Are there too many entities in our Not for Profit sector? At over 100,000 for a small country like New Zealand with a population of under 4.5m many people think so. Yet why is it so common that one hears the discussion about setting up another new legal entity?
It happened again today. A meeting with a NFP client, their organisation going well, funding efforts have been successful, to the extent that they are now building up a reasonable asset base. Then comes the conversation: “We are thinking about setting up a separate trust to transfer some of our assets into”. And as an advisor I silently groan inside…
Don’t get me wrong, new entities are not bad per se and there can be many good and valid reasons for establishing them. However I am not convinced that enough critical thought always goes into exploring the reasons and alternative options before making the decision to establish yet another entity. And while this may be considered heresy by many of my peers in the accounting profession and colleagues in the legal profession sadly I believe many accountants and lawyers are often to blame. Self-interest? Possibly. Or perhaps, if I am to be more charitable in my thinking, just not thinking deeply enough about the reasons and laterally enough about possible alternatives.
The Implications of a Separate Legal Entity
We are very lucky to live in a country like New Zealand where thanks to our good system of law it is relatively easy to establish a new legal entity, whether that be a trust, incorporated society or company. Subject to the nature of the entity it is also relatively easy for many NFPs to attain registered charitable status as well. Ironically perhaps it is this fortunate legal environment we live in that by default supports the on-going growth of NFP entities.
Some implications to consider:
Cost: The true cost is commonly underestimated. Often the basic initial set-up can be relatively inexpensive (although sadly this author has also seen some organisations charged extensive and occasionally what appear to be excessive professional fees for the privilege). However once established the on-going implications and effort should not be underestimated. This is both financially, i.e. the annual dollar cost to maintain the legal, accounting and other requirements, as well as the administrative effort that is required to maintain a separate legal entity as regards governance, management and operations.

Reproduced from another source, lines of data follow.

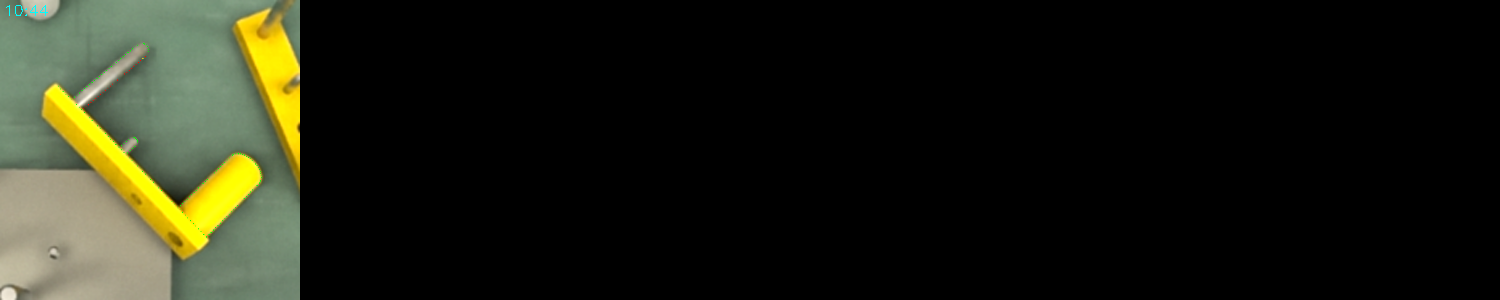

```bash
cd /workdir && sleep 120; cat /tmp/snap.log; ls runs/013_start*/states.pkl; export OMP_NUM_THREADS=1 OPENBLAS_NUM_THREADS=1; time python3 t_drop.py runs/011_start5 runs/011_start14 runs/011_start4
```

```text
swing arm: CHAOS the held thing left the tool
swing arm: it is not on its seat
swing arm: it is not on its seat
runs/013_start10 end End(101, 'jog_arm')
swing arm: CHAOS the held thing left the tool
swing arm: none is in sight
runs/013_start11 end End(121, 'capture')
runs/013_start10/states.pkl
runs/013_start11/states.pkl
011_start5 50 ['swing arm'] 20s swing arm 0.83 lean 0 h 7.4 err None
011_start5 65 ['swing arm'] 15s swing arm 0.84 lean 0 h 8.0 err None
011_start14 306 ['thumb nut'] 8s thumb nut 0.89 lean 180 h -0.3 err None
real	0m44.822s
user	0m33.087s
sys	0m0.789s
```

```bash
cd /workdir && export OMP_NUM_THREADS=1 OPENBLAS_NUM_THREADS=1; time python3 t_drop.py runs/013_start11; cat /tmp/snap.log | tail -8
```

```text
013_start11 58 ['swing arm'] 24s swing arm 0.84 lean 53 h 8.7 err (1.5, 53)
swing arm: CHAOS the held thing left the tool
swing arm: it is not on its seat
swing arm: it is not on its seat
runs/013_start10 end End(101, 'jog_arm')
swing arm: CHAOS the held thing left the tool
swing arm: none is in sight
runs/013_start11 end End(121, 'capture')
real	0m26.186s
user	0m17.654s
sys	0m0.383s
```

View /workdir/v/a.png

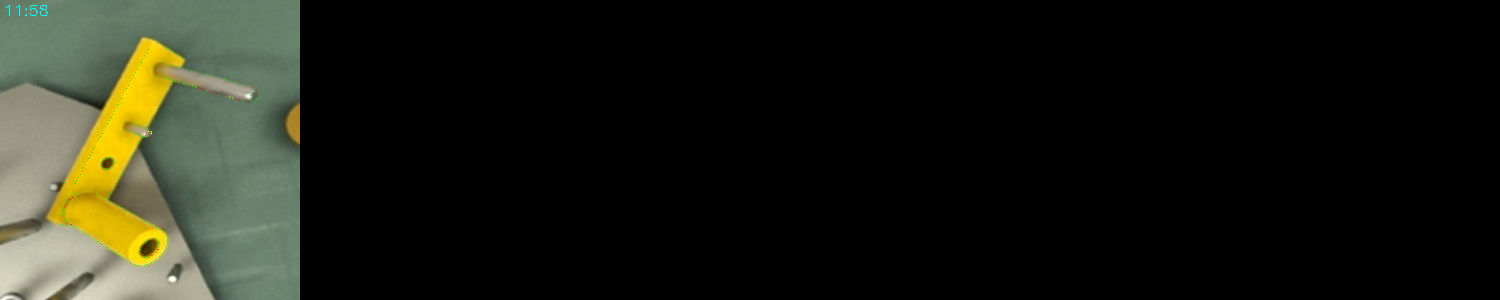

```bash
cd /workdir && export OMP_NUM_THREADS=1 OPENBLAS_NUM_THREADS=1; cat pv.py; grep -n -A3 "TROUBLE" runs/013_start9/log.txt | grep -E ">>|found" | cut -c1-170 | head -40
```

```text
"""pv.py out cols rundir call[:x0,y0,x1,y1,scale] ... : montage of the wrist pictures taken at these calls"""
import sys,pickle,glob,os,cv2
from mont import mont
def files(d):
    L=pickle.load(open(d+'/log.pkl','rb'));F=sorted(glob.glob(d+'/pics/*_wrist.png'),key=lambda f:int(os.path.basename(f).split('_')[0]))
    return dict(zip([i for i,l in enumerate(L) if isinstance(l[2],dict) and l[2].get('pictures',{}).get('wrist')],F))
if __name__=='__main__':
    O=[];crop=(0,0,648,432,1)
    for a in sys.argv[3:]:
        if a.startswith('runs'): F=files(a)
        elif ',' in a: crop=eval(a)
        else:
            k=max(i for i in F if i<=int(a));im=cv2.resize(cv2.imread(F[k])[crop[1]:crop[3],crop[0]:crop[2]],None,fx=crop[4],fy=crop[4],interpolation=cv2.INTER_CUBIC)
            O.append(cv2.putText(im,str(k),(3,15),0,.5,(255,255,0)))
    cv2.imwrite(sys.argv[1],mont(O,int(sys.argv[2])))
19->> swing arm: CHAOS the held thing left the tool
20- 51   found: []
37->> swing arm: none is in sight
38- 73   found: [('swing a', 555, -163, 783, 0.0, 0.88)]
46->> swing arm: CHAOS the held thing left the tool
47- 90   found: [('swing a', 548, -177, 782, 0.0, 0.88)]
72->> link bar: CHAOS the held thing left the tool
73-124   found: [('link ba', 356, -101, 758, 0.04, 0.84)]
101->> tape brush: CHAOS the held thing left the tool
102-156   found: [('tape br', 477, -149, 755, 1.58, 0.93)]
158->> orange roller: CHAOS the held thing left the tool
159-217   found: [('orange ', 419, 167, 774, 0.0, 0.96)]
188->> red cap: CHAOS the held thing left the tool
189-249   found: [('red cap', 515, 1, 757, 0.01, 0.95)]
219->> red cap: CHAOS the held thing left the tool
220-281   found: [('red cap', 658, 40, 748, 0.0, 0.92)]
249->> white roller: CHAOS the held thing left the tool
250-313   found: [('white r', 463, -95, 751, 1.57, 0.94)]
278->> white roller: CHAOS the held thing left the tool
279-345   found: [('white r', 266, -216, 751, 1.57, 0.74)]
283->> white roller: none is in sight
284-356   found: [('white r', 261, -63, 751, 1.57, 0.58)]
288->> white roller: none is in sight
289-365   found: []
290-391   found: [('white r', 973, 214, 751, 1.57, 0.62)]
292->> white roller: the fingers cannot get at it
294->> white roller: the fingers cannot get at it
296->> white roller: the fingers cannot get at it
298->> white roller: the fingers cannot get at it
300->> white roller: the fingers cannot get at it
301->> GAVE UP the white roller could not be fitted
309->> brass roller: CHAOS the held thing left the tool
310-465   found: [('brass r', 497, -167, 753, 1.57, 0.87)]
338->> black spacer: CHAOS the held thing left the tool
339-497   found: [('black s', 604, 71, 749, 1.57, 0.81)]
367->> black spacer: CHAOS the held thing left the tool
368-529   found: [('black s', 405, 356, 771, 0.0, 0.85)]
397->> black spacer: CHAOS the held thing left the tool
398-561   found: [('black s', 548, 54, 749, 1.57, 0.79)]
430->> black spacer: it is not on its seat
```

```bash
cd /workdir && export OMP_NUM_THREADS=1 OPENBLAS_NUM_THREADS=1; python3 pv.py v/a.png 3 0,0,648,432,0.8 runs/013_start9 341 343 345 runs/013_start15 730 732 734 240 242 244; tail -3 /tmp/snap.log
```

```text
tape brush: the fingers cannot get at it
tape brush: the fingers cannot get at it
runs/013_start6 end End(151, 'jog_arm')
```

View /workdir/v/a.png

Economies of Scale: Related to cost is the concept of economies of scale and how effective an entity can be. Every entity takes a certain amount of administration cost and effort to operate and consumes resources to do so. Hence for operating entities, at the smaller entity scale the relativity of the resources consumed compared to outcomes delivered is always poor compared to larger entities where the resources consumed percentage becomes much smaller.
Liability: This should be another concern. While many entities are set up because of their separate legal liability status, ultimately liability generally still tracks back to individuals. Even the limited liability company structure, by some considered the ultimate separate legal entity, still exposes its directors to legal liability issues and its shareholders to loss of their initial investment.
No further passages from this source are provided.